Berliner Zeitung am 22.03.2024 – Deutsche Wohnen: Fehlte bei Heizkostennachzahlung die entscheidende Unterlage?
Ein mögliches Versäumnis ihres Vermieters könnte Mieter in Staaken vor hohen Nachforderungen bewahren. Die Deutsche Wohnen will jedoch nichts falsch gemacht haben.
Für Mieter einer Wohnanlage in Staaken war es ein Schock. Die Heizkostenabrechnung für 2022, die die Deutsche Wohnen ihnen mit Schreiben vom 16. Dezember 2023 zuschickte, sah für etliche Haushalte teils sehr hohe Nachzahlungen vor.

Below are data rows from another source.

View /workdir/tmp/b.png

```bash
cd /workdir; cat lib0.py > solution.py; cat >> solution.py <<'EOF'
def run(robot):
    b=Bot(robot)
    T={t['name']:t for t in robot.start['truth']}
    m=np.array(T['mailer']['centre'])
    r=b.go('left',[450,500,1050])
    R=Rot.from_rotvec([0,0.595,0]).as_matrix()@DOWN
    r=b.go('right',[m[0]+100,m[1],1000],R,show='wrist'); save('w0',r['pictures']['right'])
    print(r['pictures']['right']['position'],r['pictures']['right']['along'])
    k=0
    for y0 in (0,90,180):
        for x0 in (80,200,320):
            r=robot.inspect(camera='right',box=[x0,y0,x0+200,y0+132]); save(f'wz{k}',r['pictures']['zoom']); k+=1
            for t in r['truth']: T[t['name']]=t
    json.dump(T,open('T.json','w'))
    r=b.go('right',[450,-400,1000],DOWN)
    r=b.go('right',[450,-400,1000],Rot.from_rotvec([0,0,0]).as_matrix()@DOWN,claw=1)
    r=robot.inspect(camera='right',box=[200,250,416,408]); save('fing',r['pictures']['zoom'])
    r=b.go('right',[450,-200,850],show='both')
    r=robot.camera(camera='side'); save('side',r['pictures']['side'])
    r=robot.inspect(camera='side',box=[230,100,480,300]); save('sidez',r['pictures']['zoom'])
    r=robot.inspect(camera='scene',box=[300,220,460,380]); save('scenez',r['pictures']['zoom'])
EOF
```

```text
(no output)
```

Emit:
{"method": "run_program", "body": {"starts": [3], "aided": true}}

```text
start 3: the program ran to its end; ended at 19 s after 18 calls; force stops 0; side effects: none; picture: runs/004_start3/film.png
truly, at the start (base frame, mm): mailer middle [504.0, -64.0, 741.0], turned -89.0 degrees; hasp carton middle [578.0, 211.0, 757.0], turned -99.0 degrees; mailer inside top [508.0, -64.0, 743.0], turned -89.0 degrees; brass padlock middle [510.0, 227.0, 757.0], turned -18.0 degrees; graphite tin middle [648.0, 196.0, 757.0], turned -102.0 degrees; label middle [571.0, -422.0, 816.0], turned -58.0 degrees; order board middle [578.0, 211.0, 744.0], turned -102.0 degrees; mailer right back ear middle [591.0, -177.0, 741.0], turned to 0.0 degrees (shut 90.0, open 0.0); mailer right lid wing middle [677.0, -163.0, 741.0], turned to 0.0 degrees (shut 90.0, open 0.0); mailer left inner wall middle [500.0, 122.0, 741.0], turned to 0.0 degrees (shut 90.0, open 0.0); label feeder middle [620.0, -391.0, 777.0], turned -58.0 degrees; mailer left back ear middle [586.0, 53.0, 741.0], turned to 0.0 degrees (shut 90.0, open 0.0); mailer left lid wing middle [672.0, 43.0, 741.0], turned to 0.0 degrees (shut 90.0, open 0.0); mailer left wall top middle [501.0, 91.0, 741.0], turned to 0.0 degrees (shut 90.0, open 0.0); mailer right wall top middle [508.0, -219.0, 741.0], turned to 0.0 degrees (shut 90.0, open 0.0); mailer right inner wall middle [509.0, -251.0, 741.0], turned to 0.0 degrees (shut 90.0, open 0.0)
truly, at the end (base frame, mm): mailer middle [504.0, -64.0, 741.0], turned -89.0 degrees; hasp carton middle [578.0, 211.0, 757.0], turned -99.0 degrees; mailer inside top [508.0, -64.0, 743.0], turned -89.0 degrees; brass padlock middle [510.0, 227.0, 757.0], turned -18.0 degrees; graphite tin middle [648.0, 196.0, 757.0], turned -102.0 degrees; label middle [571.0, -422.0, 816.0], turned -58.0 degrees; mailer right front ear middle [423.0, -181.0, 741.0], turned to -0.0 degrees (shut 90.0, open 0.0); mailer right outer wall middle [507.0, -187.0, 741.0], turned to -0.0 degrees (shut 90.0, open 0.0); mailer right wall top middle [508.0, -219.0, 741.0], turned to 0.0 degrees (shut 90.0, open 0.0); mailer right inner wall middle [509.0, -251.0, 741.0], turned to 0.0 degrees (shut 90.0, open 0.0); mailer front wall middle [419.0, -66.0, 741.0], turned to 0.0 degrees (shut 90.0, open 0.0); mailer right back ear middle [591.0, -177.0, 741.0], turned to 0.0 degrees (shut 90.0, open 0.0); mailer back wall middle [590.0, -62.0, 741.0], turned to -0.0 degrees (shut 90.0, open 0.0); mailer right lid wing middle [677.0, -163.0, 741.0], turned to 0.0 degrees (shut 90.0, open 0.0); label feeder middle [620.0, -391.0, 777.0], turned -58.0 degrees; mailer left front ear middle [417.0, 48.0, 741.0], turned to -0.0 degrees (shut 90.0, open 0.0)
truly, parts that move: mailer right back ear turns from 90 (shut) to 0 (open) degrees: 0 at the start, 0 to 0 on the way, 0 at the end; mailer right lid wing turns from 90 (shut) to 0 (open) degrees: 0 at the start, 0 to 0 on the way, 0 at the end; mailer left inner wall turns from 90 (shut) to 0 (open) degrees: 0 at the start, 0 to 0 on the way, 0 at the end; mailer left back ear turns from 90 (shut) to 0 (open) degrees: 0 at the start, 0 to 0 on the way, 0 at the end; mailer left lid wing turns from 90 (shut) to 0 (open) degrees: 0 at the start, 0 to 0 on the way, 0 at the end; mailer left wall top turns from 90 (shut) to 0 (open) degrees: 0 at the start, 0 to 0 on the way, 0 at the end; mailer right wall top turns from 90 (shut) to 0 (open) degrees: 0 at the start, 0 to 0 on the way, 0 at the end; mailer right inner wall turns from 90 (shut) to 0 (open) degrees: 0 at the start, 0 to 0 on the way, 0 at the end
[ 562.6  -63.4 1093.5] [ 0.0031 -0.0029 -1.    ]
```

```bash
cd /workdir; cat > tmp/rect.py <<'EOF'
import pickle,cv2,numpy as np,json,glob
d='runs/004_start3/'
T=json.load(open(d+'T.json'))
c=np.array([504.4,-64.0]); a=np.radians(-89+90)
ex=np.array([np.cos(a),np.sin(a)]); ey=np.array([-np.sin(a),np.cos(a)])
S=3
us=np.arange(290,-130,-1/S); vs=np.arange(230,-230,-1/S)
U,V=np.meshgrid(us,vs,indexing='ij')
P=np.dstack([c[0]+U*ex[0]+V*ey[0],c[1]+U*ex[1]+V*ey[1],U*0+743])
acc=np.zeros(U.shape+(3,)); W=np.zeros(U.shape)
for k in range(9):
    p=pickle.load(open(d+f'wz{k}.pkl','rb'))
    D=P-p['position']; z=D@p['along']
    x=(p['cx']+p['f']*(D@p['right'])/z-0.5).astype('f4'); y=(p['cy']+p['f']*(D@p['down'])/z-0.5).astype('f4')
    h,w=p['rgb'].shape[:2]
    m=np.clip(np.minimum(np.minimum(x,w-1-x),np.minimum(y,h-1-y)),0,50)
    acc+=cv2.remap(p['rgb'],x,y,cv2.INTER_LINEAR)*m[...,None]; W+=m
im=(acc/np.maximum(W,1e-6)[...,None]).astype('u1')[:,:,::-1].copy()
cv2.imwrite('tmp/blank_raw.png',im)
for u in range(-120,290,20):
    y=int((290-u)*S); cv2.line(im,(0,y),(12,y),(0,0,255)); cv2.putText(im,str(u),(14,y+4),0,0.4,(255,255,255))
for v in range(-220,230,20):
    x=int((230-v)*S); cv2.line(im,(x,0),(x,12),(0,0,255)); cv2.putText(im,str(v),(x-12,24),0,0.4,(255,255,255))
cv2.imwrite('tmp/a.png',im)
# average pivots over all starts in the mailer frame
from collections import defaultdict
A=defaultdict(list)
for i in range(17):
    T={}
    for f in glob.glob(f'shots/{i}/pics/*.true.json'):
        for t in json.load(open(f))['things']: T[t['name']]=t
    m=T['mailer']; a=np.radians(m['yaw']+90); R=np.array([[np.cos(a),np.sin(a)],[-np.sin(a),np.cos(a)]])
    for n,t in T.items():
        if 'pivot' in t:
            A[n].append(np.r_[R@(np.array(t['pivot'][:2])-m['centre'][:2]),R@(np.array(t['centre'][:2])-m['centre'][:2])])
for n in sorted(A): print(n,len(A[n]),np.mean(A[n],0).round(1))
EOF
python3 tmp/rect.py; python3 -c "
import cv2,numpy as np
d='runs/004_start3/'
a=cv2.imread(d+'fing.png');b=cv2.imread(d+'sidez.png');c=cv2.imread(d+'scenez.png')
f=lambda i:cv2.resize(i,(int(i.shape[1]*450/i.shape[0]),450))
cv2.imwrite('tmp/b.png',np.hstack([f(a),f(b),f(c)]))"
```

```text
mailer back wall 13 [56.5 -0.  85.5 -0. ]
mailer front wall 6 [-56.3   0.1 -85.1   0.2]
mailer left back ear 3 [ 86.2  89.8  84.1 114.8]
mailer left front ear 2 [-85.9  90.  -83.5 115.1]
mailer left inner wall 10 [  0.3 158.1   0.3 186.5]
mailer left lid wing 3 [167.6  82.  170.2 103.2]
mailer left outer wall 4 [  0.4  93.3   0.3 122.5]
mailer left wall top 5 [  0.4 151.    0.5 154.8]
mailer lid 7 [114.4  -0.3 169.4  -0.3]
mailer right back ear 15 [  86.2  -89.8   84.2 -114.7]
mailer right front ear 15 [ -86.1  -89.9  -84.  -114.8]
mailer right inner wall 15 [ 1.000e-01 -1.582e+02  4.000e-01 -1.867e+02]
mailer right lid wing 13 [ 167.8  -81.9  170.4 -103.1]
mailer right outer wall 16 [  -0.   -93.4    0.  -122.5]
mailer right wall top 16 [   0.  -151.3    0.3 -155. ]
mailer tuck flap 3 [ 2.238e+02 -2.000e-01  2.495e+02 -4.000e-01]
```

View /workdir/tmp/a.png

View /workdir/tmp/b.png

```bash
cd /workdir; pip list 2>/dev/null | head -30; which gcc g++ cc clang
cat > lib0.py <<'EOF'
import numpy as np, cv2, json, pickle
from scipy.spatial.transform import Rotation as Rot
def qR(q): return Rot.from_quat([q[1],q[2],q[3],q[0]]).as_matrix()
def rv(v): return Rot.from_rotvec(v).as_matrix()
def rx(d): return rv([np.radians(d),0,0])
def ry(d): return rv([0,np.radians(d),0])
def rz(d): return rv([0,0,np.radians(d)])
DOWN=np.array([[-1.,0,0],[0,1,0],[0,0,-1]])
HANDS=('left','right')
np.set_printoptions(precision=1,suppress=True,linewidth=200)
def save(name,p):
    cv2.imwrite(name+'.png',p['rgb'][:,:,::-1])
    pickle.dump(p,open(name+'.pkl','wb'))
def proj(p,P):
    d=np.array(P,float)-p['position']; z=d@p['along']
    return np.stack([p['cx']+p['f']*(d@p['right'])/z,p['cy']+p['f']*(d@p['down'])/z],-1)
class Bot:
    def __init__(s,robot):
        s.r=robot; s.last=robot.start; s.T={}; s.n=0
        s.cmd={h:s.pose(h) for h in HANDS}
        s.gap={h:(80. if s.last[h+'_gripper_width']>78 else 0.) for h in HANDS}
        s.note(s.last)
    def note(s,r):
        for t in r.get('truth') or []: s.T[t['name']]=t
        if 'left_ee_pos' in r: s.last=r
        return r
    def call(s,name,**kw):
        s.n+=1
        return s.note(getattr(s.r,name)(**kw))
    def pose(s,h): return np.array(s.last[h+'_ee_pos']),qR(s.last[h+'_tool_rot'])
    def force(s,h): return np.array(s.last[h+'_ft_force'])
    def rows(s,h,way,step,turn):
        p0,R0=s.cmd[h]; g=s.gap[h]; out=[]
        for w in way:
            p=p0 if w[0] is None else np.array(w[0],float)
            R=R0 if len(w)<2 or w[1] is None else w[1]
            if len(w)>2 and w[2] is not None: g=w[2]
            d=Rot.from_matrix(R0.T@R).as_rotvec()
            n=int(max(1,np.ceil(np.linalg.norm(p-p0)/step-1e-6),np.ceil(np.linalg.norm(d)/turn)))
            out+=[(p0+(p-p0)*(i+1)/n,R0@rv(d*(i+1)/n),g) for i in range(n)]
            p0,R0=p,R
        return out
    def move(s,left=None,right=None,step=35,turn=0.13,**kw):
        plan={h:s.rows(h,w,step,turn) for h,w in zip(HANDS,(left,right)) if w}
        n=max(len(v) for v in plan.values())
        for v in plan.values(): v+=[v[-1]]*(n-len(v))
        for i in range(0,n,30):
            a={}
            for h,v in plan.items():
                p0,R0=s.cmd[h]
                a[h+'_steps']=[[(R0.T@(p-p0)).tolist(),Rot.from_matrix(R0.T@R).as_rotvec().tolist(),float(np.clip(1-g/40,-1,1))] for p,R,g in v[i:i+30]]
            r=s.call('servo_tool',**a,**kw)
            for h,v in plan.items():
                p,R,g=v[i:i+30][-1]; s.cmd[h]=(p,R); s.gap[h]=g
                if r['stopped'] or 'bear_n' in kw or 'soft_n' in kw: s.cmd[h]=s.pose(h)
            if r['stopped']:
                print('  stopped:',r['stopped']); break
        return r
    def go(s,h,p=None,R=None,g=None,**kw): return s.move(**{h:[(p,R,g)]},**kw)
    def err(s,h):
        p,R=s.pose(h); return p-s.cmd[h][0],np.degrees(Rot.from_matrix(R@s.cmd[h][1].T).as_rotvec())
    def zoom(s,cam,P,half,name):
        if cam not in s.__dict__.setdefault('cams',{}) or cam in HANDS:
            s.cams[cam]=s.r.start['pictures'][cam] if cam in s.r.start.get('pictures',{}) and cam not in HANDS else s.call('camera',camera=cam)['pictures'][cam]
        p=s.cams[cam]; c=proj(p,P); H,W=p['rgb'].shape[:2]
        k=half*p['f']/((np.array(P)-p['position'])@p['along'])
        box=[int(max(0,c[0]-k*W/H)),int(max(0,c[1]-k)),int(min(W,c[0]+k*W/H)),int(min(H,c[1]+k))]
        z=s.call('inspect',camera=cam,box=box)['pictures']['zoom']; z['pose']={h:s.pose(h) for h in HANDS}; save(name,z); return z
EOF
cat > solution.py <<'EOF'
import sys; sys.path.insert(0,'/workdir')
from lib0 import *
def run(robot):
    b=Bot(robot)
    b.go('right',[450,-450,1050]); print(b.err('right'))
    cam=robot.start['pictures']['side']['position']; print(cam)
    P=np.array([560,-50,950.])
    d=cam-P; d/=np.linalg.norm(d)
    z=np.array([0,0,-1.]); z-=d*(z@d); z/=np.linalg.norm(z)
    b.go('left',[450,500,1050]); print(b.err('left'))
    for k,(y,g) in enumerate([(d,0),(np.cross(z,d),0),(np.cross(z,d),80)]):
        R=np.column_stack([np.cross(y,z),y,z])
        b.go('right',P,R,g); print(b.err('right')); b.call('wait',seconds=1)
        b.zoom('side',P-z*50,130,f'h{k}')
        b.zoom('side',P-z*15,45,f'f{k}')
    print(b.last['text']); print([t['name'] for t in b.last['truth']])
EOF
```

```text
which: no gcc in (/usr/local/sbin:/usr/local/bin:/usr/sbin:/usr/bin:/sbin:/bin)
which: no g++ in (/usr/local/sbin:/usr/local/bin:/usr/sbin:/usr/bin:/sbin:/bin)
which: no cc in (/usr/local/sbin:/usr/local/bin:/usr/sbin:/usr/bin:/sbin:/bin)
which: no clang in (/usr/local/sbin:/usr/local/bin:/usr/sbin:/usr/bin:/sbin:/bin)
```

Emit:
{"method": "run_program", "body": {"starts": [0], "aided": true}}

Eine Bewohnerin sollte 2142 Euro nachzahlen, ein Mann 1537 Euro nachträglich berappen.Als die ersten Mieter der 502 Wohnungen um Brunsbütteler Damm, Barmbeker Weg und Oldesloer Weg zur Mieterberatung gingen, gab es jedoch eine Überraschung. Mieterberater Marcel Eupen, Chef des Alternativen Mieter- und Verbraucherschutzbundes (AMV), stellte nach seinen Angaben fest, dass in den Schreiben die entscheidende Unterlage fehlte: die eigentliche Heizkostenabrechnung der Firma Ista mit der Einzelabrechnung für jeden Haushalt.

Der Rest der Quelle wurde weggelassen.